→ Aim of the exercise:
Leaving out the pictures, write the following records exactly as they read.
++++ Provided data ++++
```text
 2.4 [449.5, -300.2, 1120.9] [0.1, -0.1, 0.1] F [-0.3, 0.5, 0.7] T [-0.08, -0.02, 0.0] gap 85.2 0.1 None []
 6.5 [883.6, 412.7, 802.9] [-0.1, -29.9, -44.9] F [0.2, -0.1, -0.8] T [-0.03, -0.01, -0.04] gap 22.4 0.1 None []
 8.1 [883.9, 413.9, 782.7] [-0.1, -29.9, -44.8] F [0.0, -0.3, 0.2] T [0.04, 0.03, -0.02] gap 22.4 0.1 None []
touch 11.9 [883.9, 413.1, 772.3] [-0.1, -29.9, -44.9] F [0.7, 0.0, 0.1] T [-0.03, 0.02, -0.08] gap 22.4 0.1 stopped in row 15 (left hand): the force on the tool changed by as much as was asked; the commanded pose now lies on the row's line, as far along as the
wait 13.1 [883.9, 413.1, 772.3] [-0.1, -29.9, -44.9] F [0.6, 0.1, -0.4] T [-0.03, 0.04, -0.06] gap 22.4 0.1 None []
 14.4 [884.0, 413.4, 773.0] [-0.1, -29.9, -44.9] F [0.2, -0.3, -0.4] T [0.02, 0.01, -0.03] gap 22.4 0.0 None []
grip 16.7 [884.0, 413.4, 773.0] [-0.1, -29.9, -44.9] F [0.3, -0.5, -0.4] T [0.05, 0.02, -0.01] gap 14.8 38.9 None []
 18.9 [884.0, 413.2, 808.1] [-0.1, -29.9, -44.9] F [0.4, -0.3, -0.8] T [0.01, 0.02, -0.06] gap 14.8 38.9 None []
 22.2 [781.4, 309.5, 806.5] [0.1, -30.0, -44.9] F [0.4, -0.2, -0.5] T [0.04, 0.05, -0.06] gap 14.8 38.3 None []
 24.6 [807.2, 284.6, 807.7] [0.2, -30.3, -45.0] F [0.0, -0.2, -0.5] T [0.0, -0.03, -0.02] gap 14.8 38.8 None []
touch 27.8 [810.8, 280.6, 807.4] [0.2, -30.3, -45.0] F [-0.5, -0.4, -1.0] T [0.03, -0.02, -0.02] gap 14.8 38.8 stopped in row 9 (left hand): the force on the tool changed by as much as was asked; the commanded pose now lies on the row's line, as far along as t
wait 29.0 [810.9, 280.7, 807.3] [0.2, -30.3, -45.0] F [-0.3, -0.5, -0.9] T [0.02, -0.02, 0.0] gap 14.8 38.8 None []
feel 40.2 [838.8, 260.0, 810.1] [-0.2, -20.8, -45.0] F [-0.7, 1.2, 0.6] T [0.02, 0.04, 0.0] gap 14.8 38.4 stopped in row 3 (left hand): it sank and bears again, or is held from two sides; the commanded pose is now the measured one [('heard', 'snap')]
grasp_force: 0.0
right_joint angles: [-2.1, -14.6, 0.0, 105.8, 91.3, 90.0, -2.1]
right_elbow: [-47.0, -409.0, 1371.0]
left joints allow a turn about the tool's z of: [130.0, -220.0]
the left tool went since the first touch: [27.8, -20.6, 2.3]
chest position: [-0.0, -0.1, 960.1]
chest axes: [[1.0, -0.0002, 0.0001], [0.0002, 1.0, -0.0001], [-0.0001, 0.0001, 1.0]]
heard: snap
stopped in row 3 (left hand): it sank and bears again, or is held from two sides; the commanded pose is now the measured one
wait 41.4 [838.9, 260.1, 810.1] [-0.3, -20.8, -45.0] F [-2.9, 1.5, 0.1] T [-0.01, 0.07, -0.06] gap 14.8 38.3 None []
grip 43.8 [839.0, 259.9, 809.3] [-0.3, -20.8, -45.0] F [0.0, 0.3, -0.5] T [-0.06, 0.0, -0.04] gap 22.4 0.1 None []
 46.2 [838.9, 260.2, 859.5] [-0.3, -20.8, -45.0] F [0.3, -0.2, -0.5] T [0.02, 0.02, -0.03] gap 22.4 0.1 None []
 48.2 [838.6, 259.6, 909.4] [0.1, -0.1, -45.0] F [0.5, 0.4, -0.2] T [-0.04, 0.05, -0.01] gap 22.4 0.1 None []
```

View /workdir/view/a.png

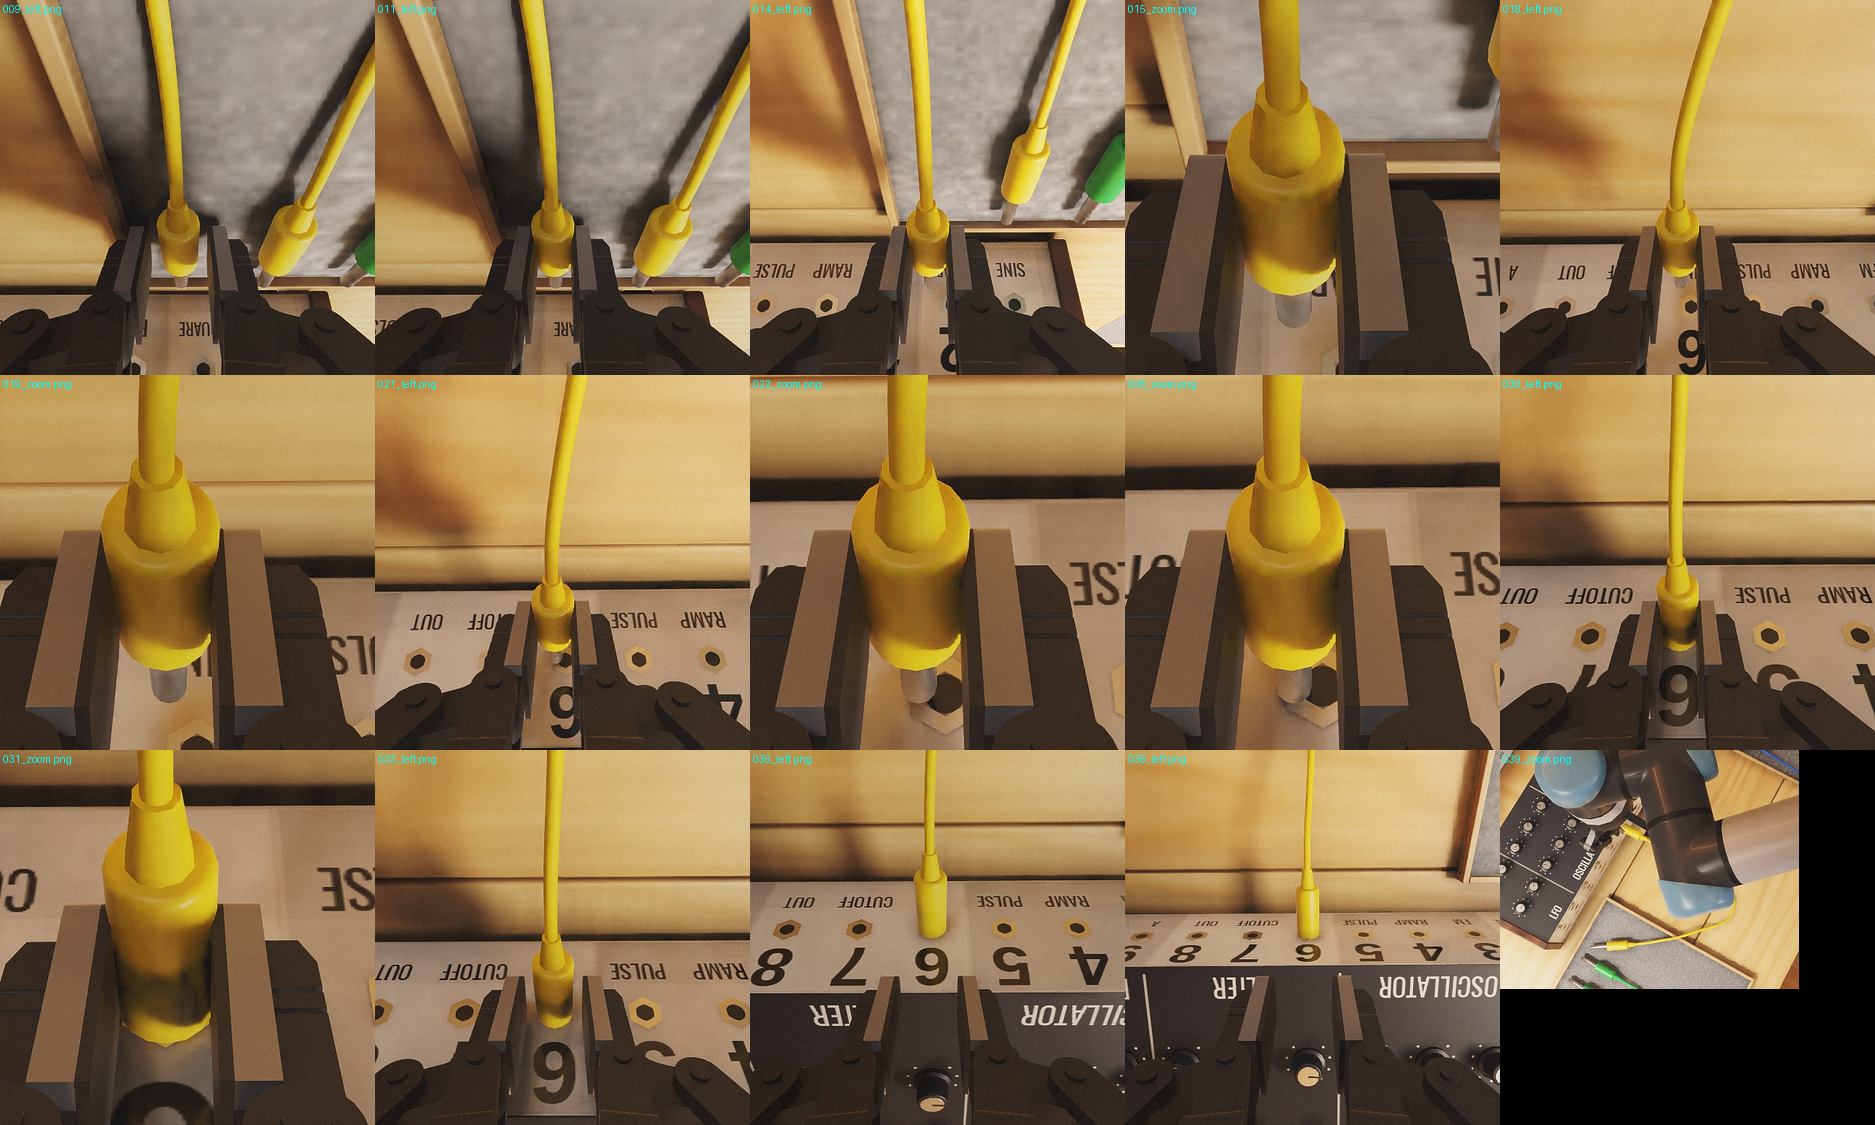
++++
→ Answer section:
```text
 2.4 [449.5, -300.2, 1120.9] [0.1, -0.1, 0.1] F [-0.3, 0.5, 0.7] T [-0.08, -0.02, 0.0] gap 85.2 0.1 None []
 6.5 [883.6, 412.7, 802.9] [-0.1, -29.9, -44.9] F [0.2, -0.1, -0.8] T [-0.03, -0.01, -0.04] gap 22.4 0.1 None []
 8.1 [883.9, 413.9, 782.7] [-0.1, -29.9, -44.8] F [0.0, -0.3, 0.2] T [0.04, 0.03, -0.02] gap 22.4 0.1 None []
touch 11.9 [883.9, 413.1, 772.3] [-0.1, -29.9, -44.9] F [0.7, 0.0, 0.1] T [-0.03, 0.02, -0.08] gap 22.4 0.1 stopped in row 15 (left hand): the force on the tool changed by as much as was asked; the commanded pose now lies on the row's line, as far along as the
wait 13.1 [883.9, 413.1, 772.3] [-0.1, -29.9, -44.9] F [0.6, 0.1, -0.4] T [-0.03, 0.04, -0.06] gap 22.4 0.1 None []
 14.4 [884.0, 413.4, 773.0] [-0.1, -29.9, -44.9] F [0.2, -0.3, -0.4] T [0.02, 0.01, -0.03] gap 22.4 0.0 None []
grip 16.7 [884.0, 413.4, 773.0] [-0.1, -29.9, -44.9] F [0.3, -0.5, -0.4] T [0.05, 0.02, -0.01] gap 14.8 38.9 None []
 18.9 [884.0, 413.2, 808.1] [-0.1, -29.9, -44.9] F [0.4, -0.3, -0.8] T [0.01, 0.02, -0.06] gap 14.8 38.9 None []
 22.2 [781.4, 309.5, 806.5] [0.1, -30.0, -44.9] F [0.4, -0.2, -0.5] T [0.04, 0.05, -0.06] gap 14.8 38.3 None []
 24.6 [807.2, 284.6, 807.7] [0.2, -30.3, -45.0] F [0.0, -0.2, -0.5] T [0.0, -0.03, -0.02] gap 14.8 38.8 None []
touch 27.8 [810.8, 280.6, 807.4] [0.2, -30.3, -45.0] F [-0.5, -0.4, -1.0] T [0.03, -0.02, -0.02] gap 14.8 38.8 stopped in row 9 (left hand): the force on the tool changed by as much as was asked; the commanded pose now lies on the row's line, as far along as t
wait 29.0 [810.9, 280.7, 807.3] [0.2, -30.3, -45.0] F [-0.3, -0.5, -0.9] T [0.02, -0.02, 0.0] gap 14.8 38.8 None []
feel 40.2 [838.8, 260.0, 810.1] [-0.2, -20.8, -45.0] F [-0.7, 1.2, 0.6] T [0.02, 0.04, 0.0] gap 14.8 38.4 stopped in row 3 (left hand): it sank and bears again, or is held from two sides; the commanded pose is now the measured one [('heard', 'snap')]
grasp_force: 0.0
right_joint angles: [-2.1, -14.6, 0.0, 105.8, 91.3, 90.0, -2.1]
right_elbow: [-47.0, -409.0, 1371.0]
left joints allow a turn about the tool's z of: [130.0, -220.0]
the left tool went since the first touch: [27.8, -20.6, 2.3]
chest position: [-0.0, -0.1, 960.1]
chest axes: [[1.0, -0.0002, 0.0001], [0.0002, 1.0, -0.0001], [-0.0001, 0.0001, 1.0]]
heard: snap
stopped in row 3 (left hand): it sank and bears again, or is held from two sides; the commanded pose is now the measured one
wait 41.4 [838.9, 260.1, 810.1] [-0.3, -20.8, -45.0] F [-2.9, 1.5, 0.1] T [-0.01, 0.07, -0.06] gap 14.8 38.3 None []
grip 43.8 [839.0, 259.9, 809.3] [-0.3, -20.8, -45.0] F [0.0, 0.3, -0.5] T [-0.06, 0.0, -0.04] gap 22.4 0.1 None []
 46.2 [838.9, 260.2, 859.5] [-0.3, -20.8, -45.0] F [0.3, -0.2, -0.5] T [0.02, 0.02, -0.03] gap 22.4 0.1 None []
 48.2 [838.6, 259.6, 909.4] [0.1, -0.1, -45.0] F [0.5, 0.4, -0.2] T [-0.04, 0.05, -0.01] gap 22.4 0.1 None []
```

View /workdir/view/a.png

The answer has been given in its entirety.